GEAPRESS – Venerdì prossimo il bastone dei cacciatori di tradizione canadesi inizierà ad uccidere i cuccioli di foca. La mattanza si chiuderà solo a fine aprile. Questo nonostante nel 2011 sia stata registrata la moria dell’80% dei cuccioli a seguito dello scioglimento anticipato dei ghiacci.

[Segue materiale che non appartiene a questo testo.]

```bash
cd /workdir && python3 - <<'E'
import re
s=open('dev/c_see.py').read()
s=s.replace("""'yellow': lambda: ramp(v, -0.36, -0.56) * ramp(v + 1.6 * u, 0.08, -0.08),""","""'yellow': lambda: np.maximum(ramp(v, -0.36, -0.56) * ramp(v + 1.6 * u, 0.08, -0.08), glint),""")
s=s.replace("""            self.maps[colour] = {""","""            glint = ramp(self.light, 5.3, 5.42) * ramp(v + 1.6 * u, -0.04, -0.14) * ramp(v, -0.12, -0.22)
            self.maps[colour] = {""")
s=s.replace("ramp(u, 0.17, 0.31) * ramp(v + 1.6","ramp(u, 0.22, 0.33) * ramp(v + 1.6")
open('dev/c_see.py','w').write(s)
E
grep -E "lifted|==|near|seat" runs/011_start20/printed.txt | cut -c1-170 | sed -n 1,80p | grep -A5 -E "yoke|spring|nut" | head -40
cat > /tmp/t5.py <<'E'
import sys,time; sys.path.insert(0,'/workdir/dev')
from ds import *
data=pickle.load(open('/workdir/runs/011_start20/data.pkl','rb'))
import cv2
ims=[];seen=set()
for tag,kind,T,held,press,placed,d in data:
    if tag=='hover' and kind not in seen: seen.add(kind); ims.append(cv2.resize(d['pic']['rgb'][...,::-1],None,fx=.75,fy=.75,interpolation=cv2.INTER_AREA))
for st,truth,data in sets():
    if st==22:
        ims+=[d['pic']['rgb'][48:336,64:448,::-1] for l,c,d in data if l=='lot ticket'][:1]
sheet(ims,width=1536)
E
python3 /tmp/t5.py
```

Russia, paesi dell’Unione Europea, Stati Uniti e Messico, già non importano più i prodotti derivati dai cuccioli di foca, ma le autorità canadesi continuano a sovvenzionare una caccia praticata ormai da soli 200 cacciatori locali (pochi anni addietro erano alcune migliaia). Le motivazioni addotte riguardano la presunta riduzione del pescato ed i possibili danni ai pescatori canadesi. Questo, però, senza tener conto non solo dell’ecatombe dei cuccioli conseguente allo scioglimento dei ghiacci, ma anche del fatto che le stesse autorità della pesca canadesi hanno dichiarato che non esistono studi sufficienti ad avvalorare tale tesi. Anzi, il fenomeno non è mai stato monitorato. Sul Canada, però, si apre la possibilità degli investimenti cinesi. Alla drastica riduzione del mercato conseguente all’abbandono degli importatori russi, potrebbe infatti sostituirsi la sconfinata possibilità dei nuovi acquisti cinesi, ovvero l’intero sud est asiatico.

Intanto, dal prossimo venerdì è caccia. I banchi di ghiaccio canadesi cominceranno a macchiarsi di rosso mentre sul rispetto delle norme previste per le macellazioni, seri dubbi sono avanzati dalle Associazioni protezioniste. Già l’anno scorso (i cacciatori non possono opporsi alla presenza di osservatori internazionali) furono documentate macellazioni a vivo degli animali.